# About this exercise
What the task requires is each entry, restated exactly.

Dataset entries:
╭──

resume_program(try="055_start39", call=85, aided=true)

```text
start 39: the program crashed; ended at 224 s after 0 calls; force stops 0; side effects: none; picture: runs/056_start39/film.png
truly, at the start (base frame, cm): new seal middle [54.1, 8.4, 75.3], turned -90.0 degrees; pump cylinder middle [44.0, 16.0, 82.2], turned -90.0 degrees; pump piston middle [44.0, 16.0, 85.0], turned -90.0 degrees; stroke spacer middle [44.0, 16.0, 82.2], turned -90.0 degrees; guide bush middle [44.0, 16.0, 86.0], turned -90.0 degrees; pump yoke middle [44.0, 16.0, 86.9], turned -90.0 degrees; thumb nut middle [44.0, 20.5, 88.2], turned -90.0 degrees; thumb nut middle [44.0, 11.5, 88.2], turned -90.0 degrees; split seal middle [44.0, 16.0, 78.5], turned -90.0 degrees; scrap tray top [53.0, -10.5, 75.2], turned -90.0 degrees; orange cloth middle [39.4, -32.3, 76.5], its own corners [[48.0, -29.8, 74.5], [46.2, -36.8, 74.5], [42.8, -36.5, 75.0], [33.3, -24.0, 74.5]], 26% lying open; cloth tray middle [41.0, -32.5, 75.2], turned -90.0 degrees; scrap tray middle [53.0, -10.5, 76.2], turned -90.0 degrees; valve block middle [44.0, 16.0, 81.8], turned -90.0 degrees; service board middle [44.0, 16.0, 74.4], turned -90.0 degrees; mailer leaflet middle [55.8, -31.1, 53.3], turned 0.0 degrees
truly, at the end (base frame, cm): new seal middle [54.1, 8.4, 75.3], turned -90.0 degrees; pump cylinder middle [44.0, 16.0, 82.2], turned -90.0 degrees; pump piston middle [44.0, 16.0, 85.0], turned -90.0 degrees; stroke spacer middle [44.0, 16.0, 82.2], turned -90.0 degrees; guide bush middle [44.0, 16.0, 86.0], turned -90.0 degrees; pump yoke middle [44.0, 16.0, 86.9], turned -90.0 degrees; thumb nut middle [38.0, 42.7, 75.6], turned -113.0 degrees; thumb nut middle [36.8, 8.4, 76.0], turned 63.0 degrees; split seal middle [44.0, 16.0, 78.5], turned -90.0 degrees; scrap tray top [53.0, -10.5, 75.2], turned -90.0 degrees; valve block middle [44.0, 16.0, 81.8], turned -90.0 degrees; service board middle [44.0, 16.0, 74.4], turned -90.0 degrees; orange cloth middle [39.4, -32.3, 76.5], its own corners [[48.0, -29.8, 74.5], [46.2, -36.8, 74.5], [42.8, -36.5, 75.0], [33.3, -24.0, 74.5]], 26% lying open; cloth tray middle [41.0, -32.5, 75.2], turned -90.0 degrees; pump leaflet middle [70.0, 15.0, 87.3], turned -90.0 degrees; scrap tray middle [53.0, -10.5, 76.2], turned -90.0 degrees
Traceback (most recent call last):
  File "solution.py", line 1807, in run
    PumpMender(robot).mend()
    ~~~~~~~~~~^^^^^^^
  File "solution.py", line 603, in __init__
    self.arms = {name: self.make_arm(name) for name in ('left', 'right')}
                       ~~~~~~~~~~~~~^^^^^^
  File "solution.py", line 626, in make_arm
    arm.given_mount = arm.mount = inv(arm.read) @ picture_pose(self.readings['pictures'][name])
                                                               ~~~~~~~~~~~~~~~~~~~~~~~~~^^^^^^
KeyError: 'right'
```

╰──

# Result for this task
resume_program(try="055_start39", call=85, aided=true)

```text
start 39: the program crashed; ended at 224 s after 0 calls; force stops 0; side effects: none; picture: runs/056_start39/film.png
truly, at the start (base frame, cm): new seal middle [54.1, 8.4, 75.3], turned -90.0 degrees; pump cylinder middle [44.0, 16.0, 82.2], turned -90.0 degrees; pump piston middle [44.0, 16.0, 85.0], turned -90.0 degrees; stroke spacer middle [44.0, 16.0, 82.2], turned -90.0 degrees; guide bush middle [44.0, 16.0, 86.0], turned -90.0 degrees; pump yoke middle [44.0, 16.0, 86.9], turned -90.0 degrees; thumb nut middle [44.0, 20.5, 88.2], turned -90.0 degrees; thumb nut middle [44.0, 11.5, 88.2], turned -90.0 degrees; split seal middle [44.0, 16.0, 78.5], turned -90.0 degrees; scrap tray top [53.0, -10.5, 75.2], turned -90.0 degrees; orange cloth middle [39.4, -32.3, 76.5], its own corners [[48.0, -29.8, 74.5], [46.2, -36.8, 74.5], [42.8, -36.5, 75.0], [33.3, -24.0, 74.5]], 26% lying open; cloth tray middle [41.0, -32.5, 75.2], turned -90.0 degrees; scrap tray middle [53.0, -10.5, 76.2], turned -90.0 degrees; valve block middle [44.0, 16.0, 81.8], turned -90.0 degrees; service board middle [44.0, 16.0, 74.4], turned -90.0 degrees; mailer leaflet middle [55.8, -31.1, 53.3], turned 0.0 degrees
truly, at the end (base frame, cm): new seal middle [54.1, 8.4, 75.3], turned -90.0 degrees; pump cylinder middle [44.0, 16.0, 82.2], turned -90.0 degrees; pump piston middle [44.0, 16.0, 85.0], turned -90.0 degrees; stroke spacer middle [44.0, 16.0, 82.2], turned -90.0 degrees; guide bush middle [44.0, 16.0, 86.0], turned -90.0 degrees; pump yoke middle [44.0, 16.0, 86.9], turned -90.0 degrees; thumb nut middle [38.0, 42.7, 75.6], turned -113.0 degrees; thumb nut middle [36.8, 8.4, 76.0], turned 63.0 degrees; split seal middle [44.0, 16.0, 78.5], turned -90.0 degrees; scrap tray top [53.0, -10.5, 75.2], turned -90.0 degrees; valve block middle [44.0, 16.0, 81.8], turned -90.0 degrees; service board middle [44.0, 16.0, 74.4], turned -90.0 degrees; orange cloth middle [39.4, -32.3, 76.5], its own corners [[48.0, -29.8, 74.5], [46.2, -36.8, 74.5], [42.8, -36.5, 75.0], [33.3, -24.0, 74.5]], 26% lying open; cloth tray middle [41.0, -32.5, 75.2], turned -90.0 degrees; pump leaflet middle [70.0, 15.0, 87.3], turned -90.0 degrees; scrap tray middle [53.0, -10.5, 76.2], turned -90.0 degrees
Traceback (most recent call last):
  File "solution.py", line 1807, in run
    PumpMender(robot).mend()
    ~~~~~~~~~~^^^^^^^
  File "solution.py", line 603, in __init__
    self.arms = {name: self.make_arm(name) for name in ('left', 'right')}
                       ~~~~~~~~~~~~~^^^^^^
  File "solution.py", line 626, in make_arm
    arm.given_mount = arm.mount = inv(arm.read) @ picture_pose(self.readings['pictures'][name])
                                                               ~~~~~~~~~~~~~~~~~~~~~~~~~^^^^^^
KeyError: 'right'
```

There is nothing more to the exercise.